Светлые идеи Бэра рассеяли и у немцев, в системе их общего права, остатки подобных преданий; на русской почве, в прибалтийской окраине, эти светлые построения имели, несомненно, большой успех.
[22] Выше мы имели случай указать очень любопытную игру юридического формализма в деле принудительного выкупа реальных участков московского гостиного двора городу Москве и замены, затем, старой тяжелой товарищеской организации новой формой акционерной компании (см. т. 1. С. 531).
[23] Всю область этой проблемы обширно, хотя, быть может, несколько расплывчато, старался осветить Ihering в Geist’e в ближайшем применении к римскому праву (см. особ. § 46 и 58).
[24] Обходы закона и симуляции как средства для этого не ограничиваются одной областью сделок; они способны отравлять весь юридический быт. При Петре мы видим симуляции дурачества (см. т. 1. С. 308-309), которые повели к необходимости свидетельствовать умалишенных в Сенате.
Русское общество и самые жертвы психозов до сих пор расплачиваются невозможно тяжелым способом удостоверять болезненное состояние рассудка за те проделки, к коим любили прибегать в старые годы люди высших классов, чтобы уклоняться от выполнения связанных с правами обязанностей.
Мы только что осуждали выше методу общего строения гражданских институтов по мерке способностей людей незрелых. Наше время приносит нам любопытную аргументацию против этого неправильного приема.
Наша практика знает случаи симулированной неграмотности со стороны именно этих незрелых ввиду того, что закон щадит неграмотных, и люди со слабо развитым сознанием долга ищут стать в ряды глупых, незрелых, неграмотных, только бы не нести наряду с другими ответственности, пользуясь наравне со всеми удобствами юридического быта.
Есть случаи в кассационной практике, где лица весьма видных служебных положений, состоящие в то же время под опекой за неоплатные долги, настаивают, чтоб им, в качестве опекаемых, по силе особых указов, предоставлена была вся безответственность настоящих детей, без лишения их, однако, возможности опять делать долги на праве совершенно взрослых людей (кас. реш. за 1877 г. N 30, 156).
Итак, иной раз хорошо иметь в руках свидетельство грамотности, аттестат зрелости; но есть случаи, где свидетельство незрелости, безграмотности окажется ценнее всяких других.
[25] См. для примера указ от 1700 г. в П. С. З. N 1805; подобных немало в Полном Собрании Законов.

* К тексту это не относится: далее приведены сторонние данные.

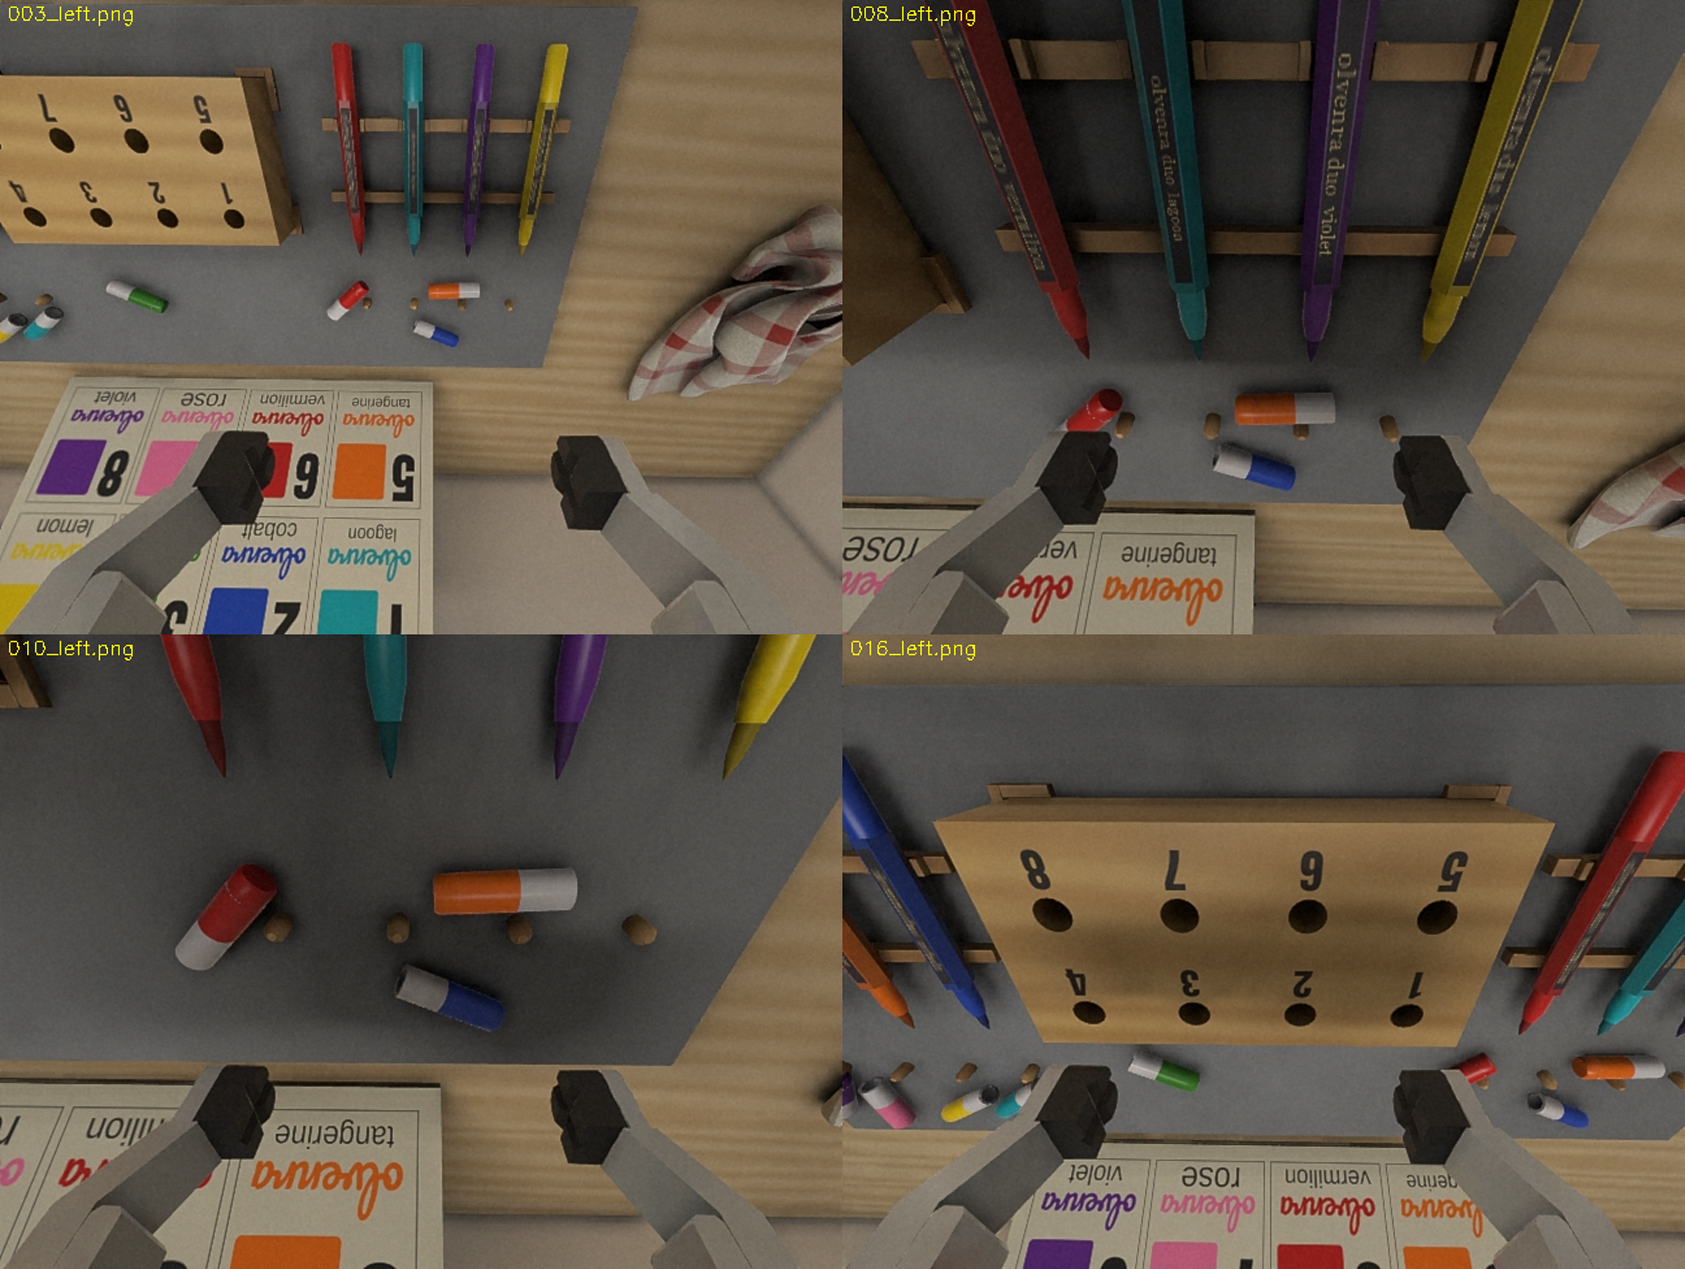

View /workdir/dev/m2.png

[26] Бэр, безусловно, против выражения “…сделка ничтожна” в указанном выше параграфом 117-м нем. код. смысле. Его аргументация любопытна (см.: Контрпроект. С. 28, примеч. к § 112).
В указанном параграфе нем. код. не видно последствий, которые “ничтожная” сделка может повлечь за собой по отношению к третьим лицам, особенно, если в ее совершении соучаствовали публичные органы (Регельсбергер. Pandekten. С. 517. § 141 и прим.). С явлениями этого рода мы будем иметь случай не раз встретиться в курсе.
[27] Из сделок “неподвижных” (по терминологии Бринца) наиболее для этой цели пригоден, конечно, заем, который хотя не представляет собой абстрактного обещания суммы, но все же обещание суммы и будет иметь силу не только когда в основе лежит реальная дача суммы, но и в таких случаях, где дачи не было, и заемным обязательством покрываются долги, возникшие по другим основаниям (Т. X. Ч. 1. Ст. 2017).
[28] Неудобства дадут себя чувствовать в случае пропажи принятых на сохранение денег и в разных комбинациях конкурсного производства (см. частью ниже указ. на ст. 2114. Т. X. Ч. I).
[29] Pandekten. 8-е изд. Т. I. С. 324 (§ 75, примеч. I с): die Mentalreservation ist desswegen unwirksam weil das Recht nicht zugestehen kann, dass Jemand sich auf seine Luge berafe. Ту же вся предшествующая литература.
[30] Ср. § 118 и 122 нов. имп. Улож. По этим вопросам не мало потрудился Иосиф Колер (Kohler) в ряде статей в Jahrbucher Ihering’a (Bd. 19 и 28), также Hartmann (там же. Bd. 20).